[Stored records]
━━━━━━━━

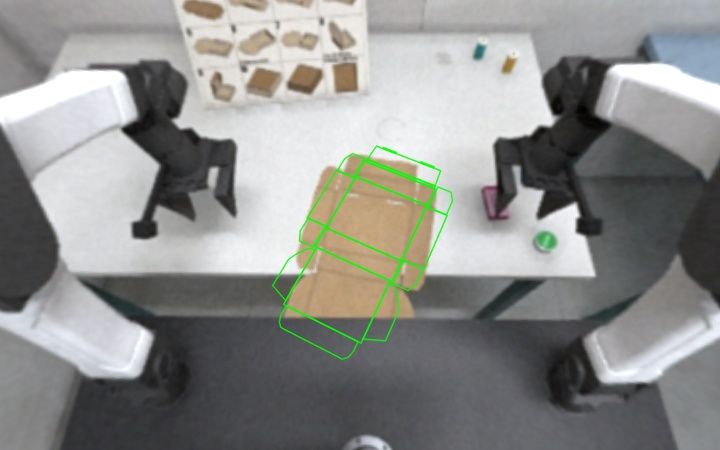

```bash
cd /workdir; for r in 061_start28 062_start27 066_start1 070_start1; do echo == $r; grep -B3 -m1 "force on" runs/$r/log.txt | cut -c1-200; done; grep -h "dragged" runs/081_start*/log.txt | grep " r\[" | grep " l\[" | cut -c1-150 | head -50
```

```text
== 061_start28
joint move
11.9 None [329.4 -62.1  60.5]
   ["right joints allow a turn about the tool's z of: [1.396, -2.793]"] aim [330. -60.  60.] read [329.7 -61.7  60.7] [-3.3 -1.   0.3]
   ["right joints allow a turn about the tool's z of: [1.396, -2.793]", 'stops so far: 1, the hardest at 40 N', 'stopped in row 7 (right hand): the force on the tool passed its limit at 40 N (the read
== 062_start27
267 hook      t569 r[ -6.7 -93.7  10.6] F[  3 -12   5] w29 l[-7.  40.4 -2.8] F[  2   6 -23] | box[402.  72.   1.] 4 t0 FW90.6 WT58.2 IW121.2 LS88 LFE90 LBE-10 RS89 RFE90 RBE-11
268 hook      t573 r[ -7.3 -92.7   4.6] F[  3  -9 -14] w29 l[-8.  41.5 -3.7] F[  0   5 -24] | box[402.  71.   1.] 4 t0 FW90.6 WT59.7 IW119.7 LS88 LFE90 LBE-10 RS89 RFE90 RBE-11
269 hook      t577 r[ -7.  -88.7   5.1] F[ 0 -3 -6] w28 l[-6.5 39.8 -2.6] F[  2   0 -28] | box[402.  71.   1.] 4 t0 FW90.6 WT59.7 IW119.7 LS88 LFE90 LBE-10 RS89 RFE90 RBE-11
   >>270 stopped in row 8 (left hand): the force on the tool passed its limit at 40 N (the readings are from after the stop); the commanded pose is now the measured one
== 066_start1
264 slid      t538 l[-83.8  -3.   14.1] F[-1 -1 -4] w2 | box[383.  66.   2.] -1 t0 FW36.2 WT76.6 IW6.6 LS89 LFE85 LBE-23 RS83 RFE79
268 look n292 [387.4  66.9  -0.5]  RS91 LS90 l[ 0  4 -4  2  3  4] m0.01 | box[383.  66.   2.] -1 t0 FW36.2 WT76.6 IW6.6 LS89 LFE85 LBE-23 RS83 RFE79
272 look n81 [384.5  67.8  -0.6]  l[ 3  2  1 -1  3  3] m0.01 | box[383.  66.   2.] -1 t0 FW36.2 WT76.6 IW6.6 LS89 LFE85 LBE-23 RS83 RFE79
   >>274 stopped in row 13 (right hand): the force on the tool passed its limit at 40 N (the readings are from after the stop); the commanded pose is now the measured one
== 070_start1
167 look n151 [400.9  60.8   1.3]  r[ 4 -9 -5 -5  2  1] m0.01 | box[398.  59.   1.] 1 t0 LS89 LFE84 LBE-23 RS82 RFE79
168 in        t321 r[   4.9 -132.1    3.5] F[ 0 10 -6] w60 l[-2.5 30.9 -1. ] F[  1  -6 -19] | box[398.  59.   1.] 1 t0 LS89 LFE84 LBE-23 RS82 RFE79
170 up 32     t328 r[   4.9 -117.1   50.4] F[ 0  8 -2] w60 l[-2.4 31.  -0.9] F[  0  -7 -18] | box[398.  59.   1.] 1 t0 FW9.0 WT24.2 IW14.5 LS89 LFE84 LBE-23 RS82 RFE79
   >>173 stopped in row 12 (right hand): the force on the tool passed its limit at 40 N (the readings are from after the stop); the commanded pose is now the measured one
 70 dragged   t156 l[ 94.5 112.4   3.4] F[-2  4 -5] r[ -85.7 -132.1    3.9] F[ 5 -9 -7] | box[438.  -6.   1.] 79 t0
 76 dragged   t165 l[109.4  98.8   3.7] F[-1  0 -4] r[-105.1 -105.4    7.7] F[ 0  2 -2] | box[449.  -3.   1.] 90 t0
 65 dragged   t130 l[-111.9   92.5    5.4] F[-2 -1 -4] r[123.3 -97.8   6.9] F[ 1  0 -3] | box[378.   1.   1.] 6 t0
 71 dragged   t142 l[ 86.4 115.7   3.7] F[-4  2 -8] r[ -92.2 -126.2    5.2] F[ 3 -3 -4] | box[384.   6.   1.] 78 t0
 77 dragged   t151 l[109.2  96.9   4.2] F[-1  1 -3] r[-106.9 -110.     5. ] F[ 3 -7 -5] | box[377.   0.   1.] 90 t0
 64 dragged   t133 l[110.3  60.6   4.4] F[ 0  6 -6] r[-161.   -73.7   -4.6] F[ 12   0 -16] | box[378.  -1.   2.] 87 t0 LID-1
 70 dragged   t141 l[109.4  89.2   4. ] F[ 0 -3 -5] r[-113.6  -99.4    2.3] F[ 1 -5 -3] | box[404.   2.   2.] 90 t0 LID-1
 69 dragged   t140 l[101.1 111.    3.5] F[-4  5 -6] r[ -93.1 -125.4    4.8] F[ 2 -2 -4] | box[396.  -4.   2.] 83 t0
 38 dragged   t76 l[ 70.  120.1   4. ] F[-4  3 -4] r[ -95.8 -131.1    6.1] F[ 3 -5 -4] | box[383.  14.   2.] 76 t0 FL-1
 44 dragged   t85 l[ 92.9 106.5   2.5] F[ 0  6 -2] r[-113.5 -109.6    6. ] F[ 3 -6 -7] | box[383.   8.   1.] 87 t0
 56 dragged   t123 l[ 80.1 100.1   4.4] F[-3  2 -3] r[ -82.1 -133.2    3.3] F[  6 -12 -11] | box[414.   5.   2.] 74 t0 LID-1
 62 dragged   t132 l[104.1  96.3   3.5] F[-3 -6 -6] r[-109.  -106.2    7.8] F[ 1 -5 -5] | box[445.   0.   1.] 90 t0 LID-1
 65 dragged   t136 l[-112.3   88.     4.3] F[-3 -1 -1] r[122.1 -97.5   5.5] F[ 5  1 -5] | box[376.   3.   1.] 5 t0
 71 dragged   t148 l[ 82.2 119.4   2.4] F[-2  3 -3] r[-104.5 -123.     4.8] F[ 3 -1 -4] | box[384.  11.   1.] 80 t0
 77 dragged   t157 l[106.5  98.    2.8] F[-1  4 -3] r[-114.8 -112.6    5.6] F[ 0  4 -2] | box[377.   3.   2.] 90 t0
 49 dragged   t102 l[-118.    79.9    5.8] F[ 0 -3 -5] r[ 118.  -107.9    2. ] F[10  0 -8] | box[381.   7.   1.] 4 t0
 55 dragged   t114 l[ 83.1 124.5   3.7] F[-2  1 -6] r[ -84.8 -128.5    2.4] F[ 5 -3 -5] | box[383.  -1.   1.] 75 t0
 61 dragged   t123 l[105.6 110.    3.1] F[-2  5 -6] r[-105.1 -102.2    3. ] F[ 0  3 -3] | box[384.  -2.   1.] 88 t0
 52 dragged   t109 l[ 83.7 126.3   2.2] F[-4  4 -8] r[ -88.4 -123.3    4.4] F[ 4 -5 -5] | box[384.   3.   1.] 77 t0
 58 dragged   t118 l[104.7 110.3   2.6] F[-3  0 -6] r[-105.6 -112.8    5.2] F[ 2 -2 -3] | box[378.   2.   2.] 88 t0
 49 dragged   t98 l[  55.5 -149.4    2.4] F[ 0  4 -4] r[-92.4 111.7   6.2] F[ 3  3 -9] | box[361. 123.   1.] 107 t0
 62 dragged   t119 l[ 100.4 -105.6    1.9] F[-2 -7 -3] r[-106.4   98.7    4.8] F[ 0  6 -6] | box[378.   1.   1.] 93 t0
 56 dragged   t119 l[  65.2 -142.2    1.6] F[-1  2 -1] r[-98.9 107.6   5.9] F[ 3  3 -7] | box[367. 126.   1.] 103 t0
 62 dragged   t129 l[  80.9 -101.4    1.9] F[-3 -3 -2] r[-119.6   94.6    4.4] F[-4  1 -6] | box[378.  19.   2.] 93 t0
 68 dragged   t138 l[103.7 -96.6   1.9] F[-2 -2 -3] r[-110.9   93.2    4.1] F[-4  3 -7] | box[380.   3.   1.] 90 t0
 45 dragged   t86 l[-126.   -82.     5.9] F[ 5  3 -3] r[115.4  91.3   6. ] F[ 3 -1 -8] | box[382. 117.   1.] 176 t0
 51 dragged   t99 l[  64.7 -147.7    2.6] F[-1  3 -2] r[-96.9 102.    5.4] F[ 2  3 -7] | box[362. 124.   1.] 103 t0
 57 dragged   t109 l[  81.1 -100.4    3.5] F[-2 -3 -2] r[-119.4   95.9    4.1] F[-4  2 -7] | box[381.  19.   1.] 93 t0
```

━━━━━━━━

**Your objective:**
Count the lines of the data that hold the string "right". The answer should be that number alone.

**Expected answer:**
4